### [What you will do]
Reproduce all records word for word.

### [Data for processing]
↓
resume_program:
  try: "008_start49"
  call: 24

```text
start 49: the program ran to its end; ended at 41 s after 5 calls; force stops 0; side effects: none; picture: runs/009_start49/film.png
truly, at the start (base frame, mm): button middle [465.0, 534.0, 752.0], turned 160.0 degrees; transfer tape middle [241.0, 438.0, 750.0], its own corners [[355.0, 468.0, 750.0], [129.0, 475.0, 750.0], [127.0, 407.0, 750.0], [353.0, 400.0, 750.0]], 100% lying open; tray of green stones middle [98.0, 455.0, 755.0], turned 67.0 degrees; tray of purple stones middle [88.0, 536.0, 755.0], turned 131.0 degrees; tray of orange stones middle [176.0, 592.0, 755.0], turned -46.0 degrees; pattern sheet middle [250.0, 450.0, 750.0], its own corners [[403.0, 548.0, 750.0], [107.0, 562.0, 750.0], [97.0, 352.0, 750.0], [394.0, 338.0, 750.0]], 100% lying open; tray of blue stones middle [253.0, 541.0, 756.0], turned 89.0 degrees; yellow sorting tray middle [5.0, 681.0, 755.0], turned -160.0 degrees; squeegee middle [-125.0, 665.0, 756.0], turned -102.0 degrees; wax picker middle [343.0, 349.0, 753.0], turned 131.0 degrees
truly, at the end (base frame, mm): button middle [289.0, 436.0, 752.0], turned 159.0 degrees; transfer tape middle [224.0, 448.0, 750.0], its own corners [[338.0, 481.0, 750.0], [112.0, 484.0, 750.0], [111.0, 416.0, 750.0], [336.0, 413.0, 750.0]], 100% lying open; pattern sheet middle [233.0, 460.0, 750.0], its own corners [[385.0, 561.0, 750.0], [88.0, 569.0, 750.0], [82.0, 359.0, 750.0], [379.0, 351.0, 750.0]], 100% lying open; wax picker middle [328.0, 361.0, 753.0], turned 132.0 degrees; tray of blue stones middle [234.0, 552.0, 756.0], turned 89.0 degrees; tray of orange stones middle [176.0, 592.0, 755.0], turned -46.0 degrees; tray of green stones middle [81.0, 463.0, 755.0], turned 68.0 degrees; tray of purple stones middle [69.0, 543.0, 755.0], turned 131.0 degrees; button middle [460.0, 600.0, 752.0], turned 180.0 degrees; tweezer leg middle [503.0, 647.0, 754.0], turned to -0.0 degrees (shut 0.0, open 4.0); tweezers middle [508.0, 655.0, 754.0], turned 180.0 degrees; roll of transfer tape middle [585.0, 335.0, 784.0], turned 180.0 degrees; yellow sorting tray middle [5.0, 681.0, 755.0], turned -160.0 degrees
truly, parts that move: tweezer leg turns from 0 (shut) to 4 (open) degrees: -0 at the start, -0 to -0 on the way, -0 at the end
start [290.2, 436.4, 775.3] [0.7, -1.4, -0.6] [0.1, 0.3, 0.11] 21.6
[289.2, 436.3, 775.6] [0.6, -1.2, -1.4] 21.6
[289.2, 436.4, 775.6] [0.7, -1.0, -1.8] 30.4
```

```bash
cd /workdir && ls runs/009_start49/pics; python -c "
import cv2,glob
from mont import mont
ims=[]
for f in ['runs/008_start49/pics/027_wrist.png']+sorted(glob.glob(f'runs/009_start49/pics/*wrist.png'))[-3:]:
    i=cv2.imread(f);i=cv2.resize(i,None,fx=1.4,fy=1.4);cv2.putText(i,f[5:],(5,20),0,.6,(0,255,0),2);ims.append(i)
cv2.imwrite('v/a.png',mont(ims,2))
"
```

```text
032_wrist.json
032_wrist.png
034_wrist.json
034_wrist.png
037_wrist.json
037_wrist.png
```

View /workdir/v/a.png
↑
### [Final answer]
resume_program:
  try: "008_start49"
  call: 24

```text
start 49: the program ran to its end; ended at 41 s after 5 calls; force stops 0; side effects: none; picture: runs/009_start49/film.png
truly, at the start (base frame, mm): button middle [465.0, 534.0, 752.0], turned 160.0 degrees; transfer tape middle [241.0, 438.0, 750.0], its own corners [[355.0, 468.0, 750.0], [129.0, 475.0, 750.0], [127.0, 407.0, 750.0], [353.0, 400.0, 750.0]], 100% lying open; tray of green stones middle [98.0, 455.0, 755.0], turned 67.0 degrees; tray of purple stones middle [88.0, 536.0, 755.0], turned 131.0 degrees; tray of orange stones middle [176.0, 592.0, 755.0], turned -46.0 degrees; pattern sheet middle [250.0, 450.0, 750.0], its own corners [[403.0, 548.0, 750.0], [107.0, 562.0, 750.0], [97.0, 352.0, 750.0], [394.0, 338.0, 750.0]], 100% lying open; tray of blue stones middle [253.0, 541.0, 756.0], turned 89.0 degrees; yellow sorting tray middle [5.0, 681.0, 755.0], turned -160.0 degrees; squeegee middle [-125.0, 665.0, 756.0], turned -102.0 degrees; wax picker middle [343.0, 349.0, 753.0], turned 131.0 degrees
truly, at the end (base frame, mm): button middle [289.0, 436.0, 752.0], turned 159.0 degrees; transfer tape middle [224.0, 448.0, 750.0], its own corners [[338.0, 481.0, 750.0], [112.0, 484.0, 750.0], [111.0, 416.0, 750.0], [336.0, 413.0, 750.0]], 100% lying open; pattern sheet middle [233.0, 460.0, 750.0], its own corners [[385.0, 561.0, 750.0], [88.0, 569.0, 750.0], [82.0, 359.0, 750.0], [379.0, 351.0, 750.0]], 100% lying open; wax picker middle [328.0, 361.0, 753.0], turned 132.0 degrees; tray of blue stones middle [234.0, 552.0, 756.0], turned 89.0 degrees; tray of orange stones middle [176.0, 592.0, 755.0], turned -46.0 degrees; tray of green stones middle [81.0, 463.0, 755.0], turned 68.0 degrees; tray of purple stones middle [69.0, 543.0, 755.0], turned 131.0 degrees; button middle [460.0, 600.0, 752.0], turned 180.0 degrees; tweezer leg middle [503.0, 647.0, 754.0], turned to -0.0 degrees (shut 0.0, open 4.0); tweezers middle [508.0, 655.0, 754.0], turned 180.0 degrees; roll of transfer tape middle [585.0, 335.0, 784.0], turned 180.0 degrees; yellow sorting tray middle [5.0, 681.0, 755.0], turned -160.0 degrees
truly, parts that move: tweezer leg turns from 0 (shut) to 4 (open) degrees: -0 at the start, -0 to -0 on the way, -0 at the end
start [290.2, 436.4, 775.3] [0.7, -1.4, -0.6] [0.1, 0.3, 0.11] 21.6
[289.2, 436.3, 775.6] [0.6, -1.2, -1.4] 21.6
[289.2, 436.4, 775.6] [0.7, -1.0, -1.8] 30.4
```

```bash
cd /workdir && ls runs/009_start49/pics; python -c "
import cv2,glob
from mont import mont
ims=[]
for f in ['runs/008_start49/pics/027_wrist.png']+sorted(glob.glob(f'runs/009_start49/pics/*wrist.png'))[-3:]:
    i=cv2.imread(f);i=cv2.resize(i,None,fx=1.4,fy=1.4);cv2.putText(i,f[5:],(5,20),0,.6,(0,255,0),2);ims.append(i)
cv2.imwrite('v/a.png',mont(ims,2))
"
```

```text
032_wrist.json
032_wrist.png
034_wrist.json
034_wrist.png
037_wrist.json
037_wrist.png
```

View /workdir/v/a.png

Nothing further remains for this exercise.